Kelvin-Helmholtz instability and formation of viscous solitons on highly viscous liquids

Abstract

Viscous solitons are strongly non-linear surface deformations generated by blowing wind over a liquid beyond a critical viscosity. Their shape and dynamics result from a balance between wind drag, surface tension and viscous dissipation in the liquid. We investigate here the influence of the liquid viscosity in their generation and propagation.
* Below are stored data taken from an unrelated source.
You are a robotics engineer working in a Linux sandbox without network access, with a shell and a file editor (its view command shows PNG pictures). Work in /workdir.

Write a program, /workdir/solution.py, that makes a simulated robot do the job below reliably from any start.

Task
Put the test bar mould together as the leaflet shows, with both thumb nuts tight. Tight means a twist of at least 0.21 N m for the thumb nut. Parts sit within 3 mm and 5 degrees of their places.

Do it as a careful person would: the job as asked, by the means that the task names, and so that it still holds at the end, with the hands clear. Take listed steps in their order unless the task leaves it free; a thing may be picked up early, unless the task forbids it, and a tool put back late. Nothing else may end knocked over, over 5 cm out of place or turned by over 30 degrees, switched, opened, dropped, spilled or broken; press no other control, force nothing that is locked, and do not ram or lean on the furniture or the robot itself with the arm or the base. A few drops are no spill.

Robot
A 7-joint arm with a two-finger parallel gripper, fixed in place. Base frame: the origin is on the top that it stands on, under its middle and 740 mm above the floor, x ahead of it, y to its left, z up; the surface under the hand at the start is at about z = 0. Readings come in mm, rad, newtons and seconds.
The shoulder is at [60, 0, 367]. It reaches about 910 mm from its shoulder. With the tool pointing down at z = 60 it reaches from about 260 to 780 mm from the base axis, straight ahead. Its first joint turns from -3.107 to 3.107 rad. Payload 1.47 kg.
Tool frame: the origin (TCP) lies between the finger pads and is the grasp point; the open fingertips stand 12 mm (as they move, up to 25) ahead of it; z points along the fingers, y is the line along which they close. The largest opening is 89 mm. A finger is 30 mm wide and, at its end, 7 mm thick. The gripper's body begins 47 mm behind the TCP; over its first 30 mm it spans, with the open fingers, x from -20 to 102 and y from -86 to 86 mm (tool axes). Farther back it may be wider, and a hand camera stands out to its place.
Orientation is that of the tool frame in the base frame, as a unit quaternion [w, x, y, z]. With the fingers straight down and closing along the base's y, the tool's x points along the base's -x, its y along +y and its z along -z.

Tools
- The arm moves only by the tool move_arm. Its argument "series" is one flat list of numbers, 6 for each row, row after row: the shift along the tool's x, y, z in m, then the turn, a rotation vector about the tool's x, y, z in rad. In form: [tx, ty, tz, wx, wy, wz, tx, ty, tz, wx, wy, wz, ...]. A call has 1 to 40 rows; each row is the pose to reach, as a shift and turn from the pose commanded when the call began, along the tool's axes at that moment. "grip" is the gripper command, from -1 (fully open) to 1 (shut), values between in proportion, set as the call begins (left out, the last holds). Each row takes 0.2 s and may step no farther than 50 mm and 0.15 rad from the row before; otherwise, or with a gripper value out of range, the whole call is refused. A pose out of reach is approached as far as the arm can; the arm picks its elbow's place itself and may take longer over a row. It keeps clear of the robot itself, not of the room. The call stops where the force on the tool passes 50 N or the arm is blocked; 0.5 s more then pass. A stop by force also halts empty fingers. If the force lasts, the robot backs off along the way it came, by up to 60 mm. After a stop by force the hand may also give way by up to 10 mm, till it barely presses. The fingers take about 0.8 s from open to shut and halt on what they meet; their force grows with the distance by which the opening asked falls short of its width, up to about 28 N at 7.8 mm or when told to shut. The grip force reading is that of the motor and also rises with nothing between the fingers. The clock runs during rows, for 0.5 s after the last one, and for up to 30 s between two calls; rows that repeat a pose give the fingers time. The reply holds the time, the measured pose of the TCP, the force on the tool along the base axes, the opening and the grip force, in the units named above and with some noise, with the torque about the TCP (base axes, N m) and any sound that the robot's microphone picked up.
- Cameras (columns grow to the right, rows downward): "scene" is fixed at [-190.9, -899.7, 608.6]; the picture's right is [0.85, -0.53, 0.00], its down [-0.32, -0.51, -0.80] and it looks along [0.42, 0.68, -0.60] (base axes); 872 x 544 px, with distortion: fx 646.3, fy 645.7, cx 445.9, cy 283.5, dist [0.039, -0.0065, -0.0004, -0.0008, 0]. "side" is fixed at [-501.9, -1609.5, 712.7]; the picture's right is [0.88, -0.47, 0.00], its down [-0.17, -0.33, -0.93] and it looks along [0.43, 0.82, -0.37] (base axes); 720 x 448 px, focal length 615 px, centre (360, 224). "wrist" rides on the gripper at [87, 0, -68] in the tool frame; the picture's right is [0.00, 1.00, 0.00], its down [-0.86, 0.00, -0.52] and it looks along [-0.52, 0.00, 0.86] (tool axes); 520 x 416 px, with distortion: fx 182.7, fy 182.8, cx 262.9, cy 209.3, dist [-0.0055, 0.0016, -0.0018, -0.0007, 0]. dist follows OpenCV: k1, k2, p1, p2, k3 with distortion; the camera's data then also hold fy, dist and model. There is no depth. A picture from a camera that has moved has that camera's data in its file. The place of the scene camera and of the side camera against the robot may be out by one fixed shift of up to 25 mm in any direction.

Experiments are carried out using silicon oils, covering a wide range of kinematic viscosities $\nu_\ell$ between 20 and 5000~mm$^2$~s$^{-1}$. \modif{We show that, for $\nu_\ell> 200$~mm$^2$~s$^{-1}$, viscous solitons are sub-critically generated from an unstable initial wave train at small fetch, where the wind shear stress is larger. The properties of this initial wave train are those expected from Miles's theory of the Kelvin-Helmholtz instability of a highly viscous fluid sheared by a turbulent wind: the critical friction velocity and critical wavelength are independent of $\nu_\ell$, and the phase velocity decreases as $\nu_\ell^{-1}$.} We demonstrate the subcritical nature of the transition to viscous solitons by triggering them using a wavemaker for a wind velocity below the natural threshold. Finally, we analyze the flow field induced by a viscous soliton, and show that it is well described by a two-dimensional Stokeslet singularity in the far field. The resulting viscous drag implies a propagation velocity with a logarithmic correction in liquid depth, in good agreement with our measurements.